The health problems of the 20th and 21st century are still incredibly new from the perspective of the mechanisms that created our instinctual impulses.

SeanAppleby commented on How Google bought Android   arstechnica.com/informati... · Posted by u/samizdis
rejectedandsad · 4 years ago
You can walk into a city. You have to be judged to be in the top 1% of intelligence to work at Google.

People like me are untermensch to folks like you.

SeanAppleby · 4 years ago
I promise you that you have a vastly higher opinion of people who work at google than people who work at google do.
SeanAppleby commented on How People Get Rich Now   paulgraham.com/richnow.ht... · Posted by u/prakhargurunani
Balgair · 4 years ago
Are the fake-meat companies tech companies? I thought they are more like contract manufacturers, brewers, or other industrial foodstuffs.

No doubts on the access to cheap debt, though.

SeanAppleby · 4 years ago
I think it depends purely on your definition of "tech".

Impossible engineering soybeans to produce more heme to make fake meat behave more like meat is a technology, in that it is a novel innovation applied to solve a real world problem.

But in modern common parlance "tech" tends to mean either that a company's offering is either entirely or heavily augmented by new software, or that the company has ties to a specific network of talent/investors/etc, or that the company has very low incremental costs per user. In those cases, they might not be a tech company.

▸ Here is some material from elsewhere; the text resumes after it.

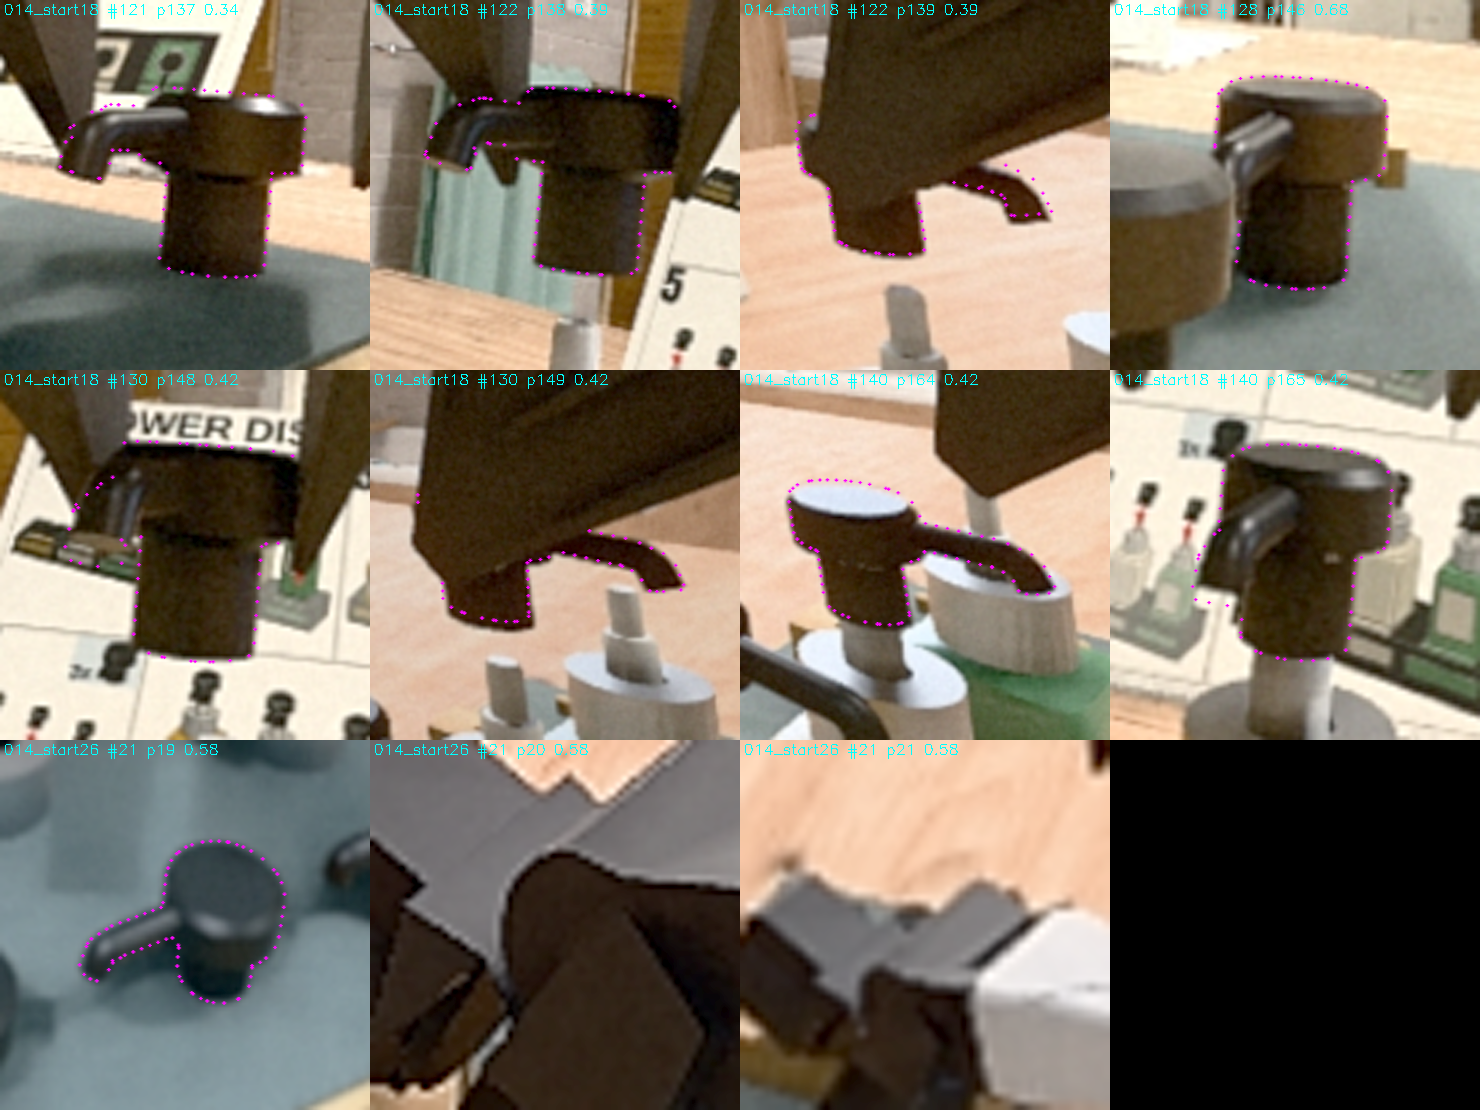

SeanAppleby commented on Harvard University Won’t Require SAT, ACT for Admissions Next Year   wsj.com/articles/harvard-... · Posted by u/zachthewf
Spivak · 5 years ago
I think there’s a silver lining to all of this behavior in that it demonstrates that nothing really matters when it comes to determining if you’ll be successful in college.

Test scores don’t prove much except who had the resources, time, and motivation to study the most. You could replace the SAT and ACT with obscure movie trivia and you’d see roughly the same distribution of scores and it would have the same predictive power. The people who signal that they’re willing to put it a lot of time, money, and effort into their education do well… surprised pikachu.

There’s no such thing as qualified for college outside of a genuine desire and motivation to do it.

So I don’t see any sort of contradiction in colleges admitting people based on novelty, coolness, and straight-up effort.

SeanAppleby · 5 years ago
My understanding is that SAT scores are significantly correlated with wealth (resources, time, externally imposed motivation), but not by as much as other admissions criteria, and that equity in educational attainment dramatically improved after standardized tests were introduced.
SeanAppleby commented on Young U.S. men having a lot less sex in the 21st century, study shows   reuters.com/article/us-us... · Posted by u/pseudolus
watwut · 5 years ago
Having home should not be requirement for having children. You quite literally don't need it.
SeanAppleby · 5 years ago
People want to provide a stable home for their children.

Having to move can mean your kid has to find all new friends, and if buying a home is a complete impossibility for you, you might be further down Mazlowe's hierarchy than starting a family, and might have a life that's more financially brittle than you'd want it to be when you're taking care of kids.